Sixty years ago, the moral philosopher John Rawls imagined a criminal justice system built upon pure utilitarianism. To ensure deterrence of crime, Rawls' law-enforcement authorities could, in the middle of a crime wave, seize any person at random, and condemn and punish her regardless of guilt. Rawls called this system "telishment." A couple of decades later, in her canonical short story, "The Ones Who Walk Away from Omelas," Ursula Le Guin imagined a city in which the nearly perfect happiness of all depended upon the continuing, unmerited, and brutal punishment of a child. The purpose of Rawls' and Le Guin's dystopias was to demonstrate the severe moral cost of untethering punishment from guilt, and anchoring it purely to general public welfare—in the words of William James, "a hideous thing." Their imagined societies were created as simple thought-experiments to show how incompatible they were within our contemporary moral framework.

Are they any more? In 1998, the writer and activist Angela Davis used the term "prison-industrial complex" for the first time, to refer to "the structural similarities of business-government linkages in the realms of military production and public punishment." The phrase has acquired significant currency over the last two decades, accompanied by expected quarrels about terminology. Broadly, however, it is used to describe a situation in which the expansion of the prison population serves "the financial interests of large sectors of the economy"—on the one hand, through the economic opportunities that arise through the construction of a vast prison infrastructure, and on the other, through the readily available source of cheap labour, in the form of prison inmates.

And so, when Margaret Atwood's The Heart Goes Last depicts a prison society that is as untethered from accepted notions of guilt as Rawls' and Le Guin's, it no longer feels quite so incomprehensible, but rather only a breath removed from our own. It is immediate, relatable, almost . . . normal. In an unnamed near-future time, yet another financial crash has brought the United States' society to its knees. The economy has collapsed entirely, cities lie wasted, and economic and sexual predators roam the streets, unchecked by the law or the police. Stan and Charmaine, who used to be a comfortable middle-class couple until the crash hit, now find themselves surviving out of the boot of a car. That's when they see the advertisement for Consilience/Positron: a privately-run city that offers security, employment, and material comfort. The only catch: once you sign up and are selected, you cannot leave.

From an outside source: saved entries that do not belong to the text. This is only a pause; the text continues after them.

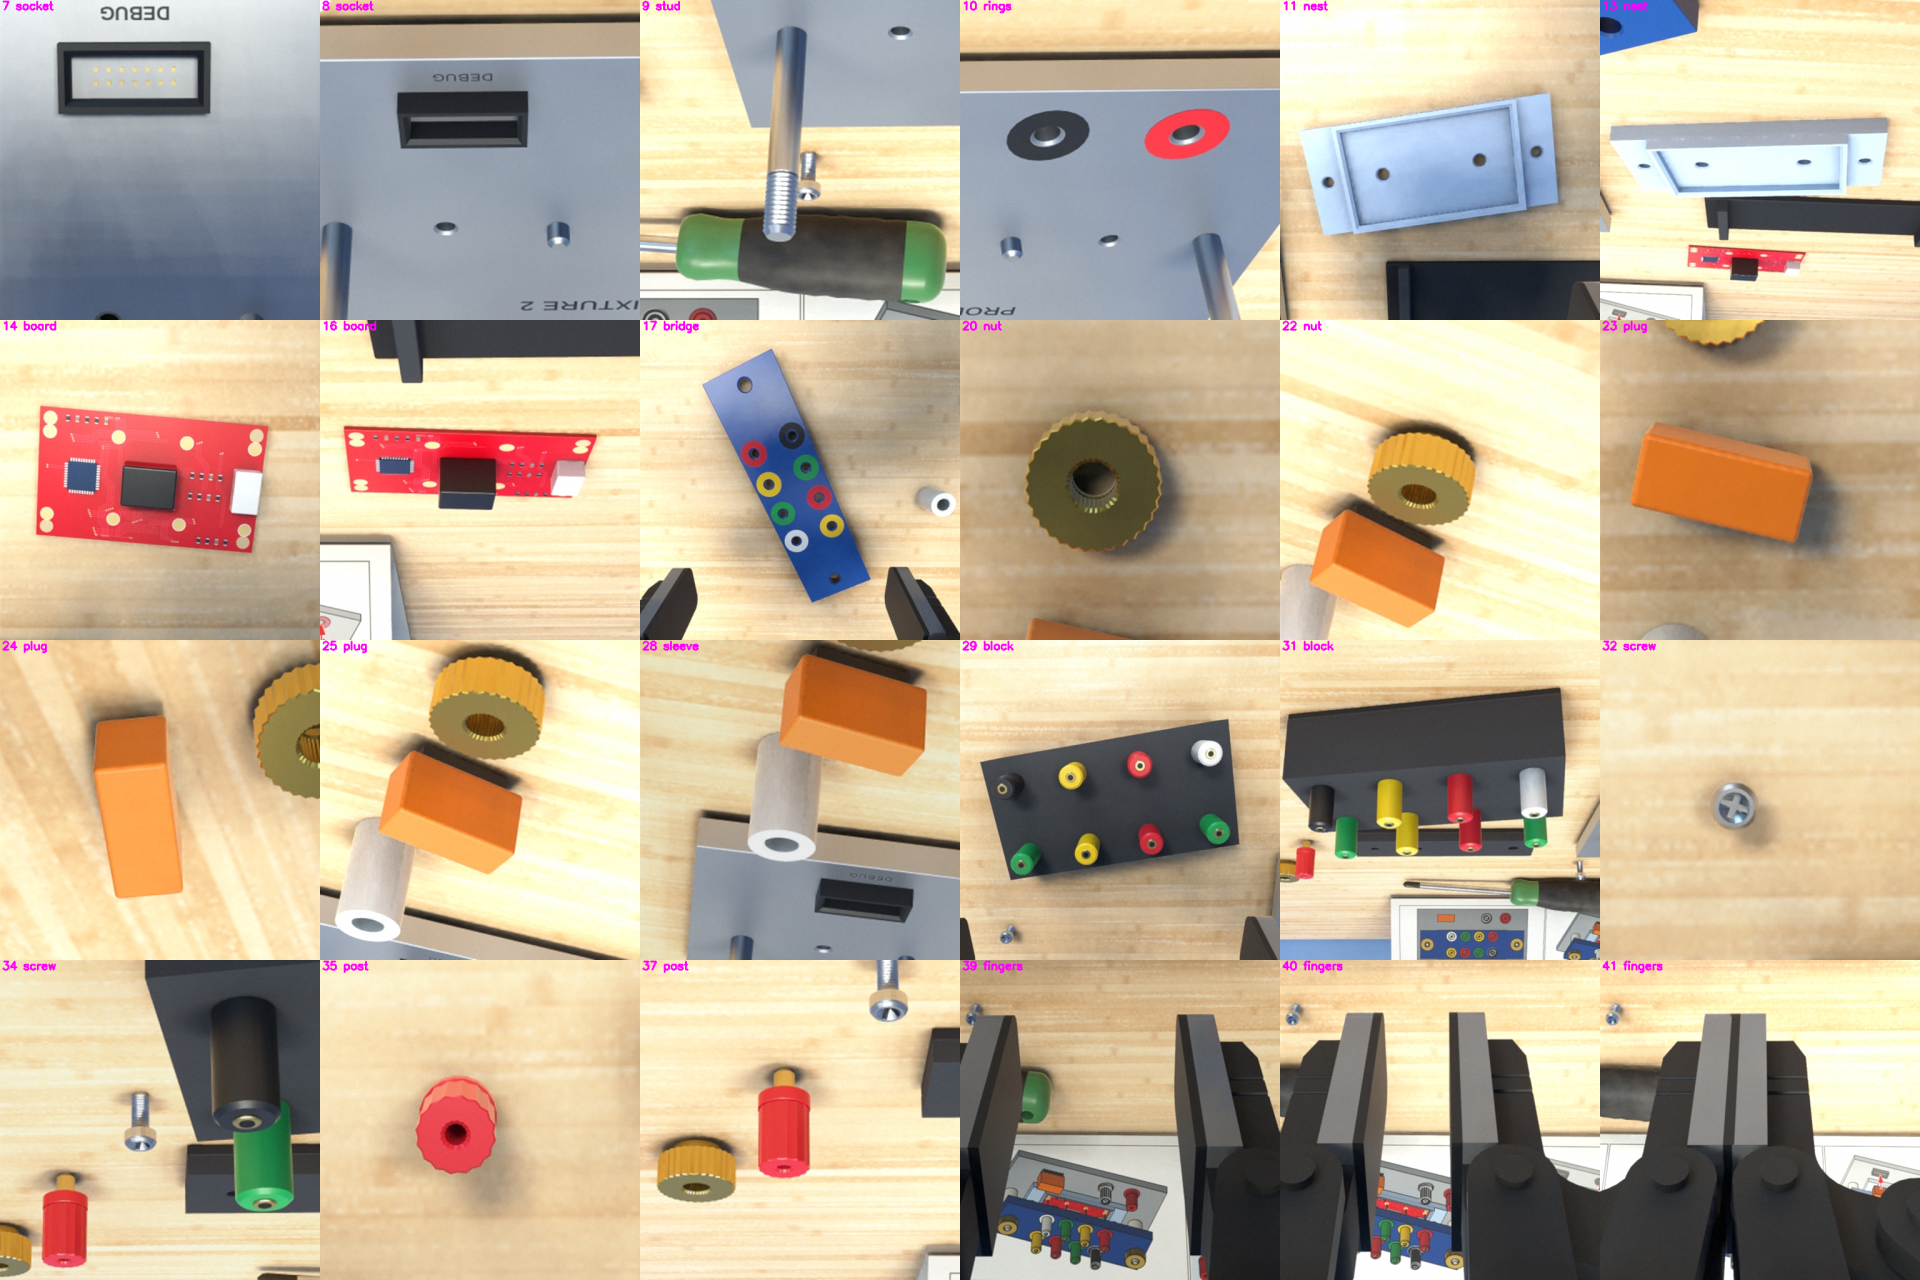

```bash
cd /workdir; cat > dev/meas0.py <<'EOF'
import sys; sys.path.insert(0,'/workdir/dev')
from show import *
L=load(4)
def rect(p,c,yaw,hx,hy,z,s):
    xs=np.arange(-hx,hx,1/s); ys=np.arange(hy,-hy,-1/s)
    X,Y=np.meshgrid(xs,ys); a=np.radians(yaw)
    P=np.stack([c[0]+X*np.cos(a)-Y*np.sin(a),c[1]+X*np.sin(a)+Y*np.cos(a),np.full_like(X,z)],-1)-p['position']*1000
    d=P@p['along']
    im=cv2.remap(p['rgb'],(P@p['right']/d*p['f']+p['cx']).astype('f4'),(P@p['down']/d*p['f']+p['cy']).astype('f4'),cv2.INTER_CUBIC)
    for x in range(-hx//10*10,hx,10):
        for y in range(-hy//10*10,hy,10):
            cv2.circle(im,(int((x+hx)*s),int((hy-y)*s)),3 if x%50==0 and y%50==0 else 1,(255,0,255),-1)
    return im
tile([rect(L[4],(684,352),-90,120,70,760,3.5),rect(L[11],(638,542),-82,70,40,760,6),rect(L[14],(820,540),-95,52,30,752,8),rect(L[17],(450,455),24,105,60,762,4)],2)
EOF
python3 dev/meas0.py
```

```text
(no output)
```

Consilience/Positron is a scaled-up model of the privatised corporate prison, sold in layers of corporate newspeak. The prison ("Positron") is built into the city ("Consilience"). Every month, half the population will live an "ordinary" life, while the other half stays and works in prison. At the close of the month, everyone switches—on switchover day, you go from home to prison, and your "alternates" occupy your home until you return. Life in Consilience is comfortable (albeit rule-bound, and subject to consistent surveillance), and life in Positron, although a prison, is tolerably decent. Compared to their precarious lives in the outside world, it is an economic and social arrangement that works perfectly for Stan and Charmaine—until, one day, Stan finds a note from the "alternate" wife to her husband, a note that leads to instant sexual obsession. As Stan begins to bend—and then dangerously break—the iron rules of the Consilience/Positron to meet a woman with whom he has fallen in love without ever seeing, his web of deception—and self-deception—quickly tangles him up, and he has no option but to attempt the impossible—flee Consilience altogether.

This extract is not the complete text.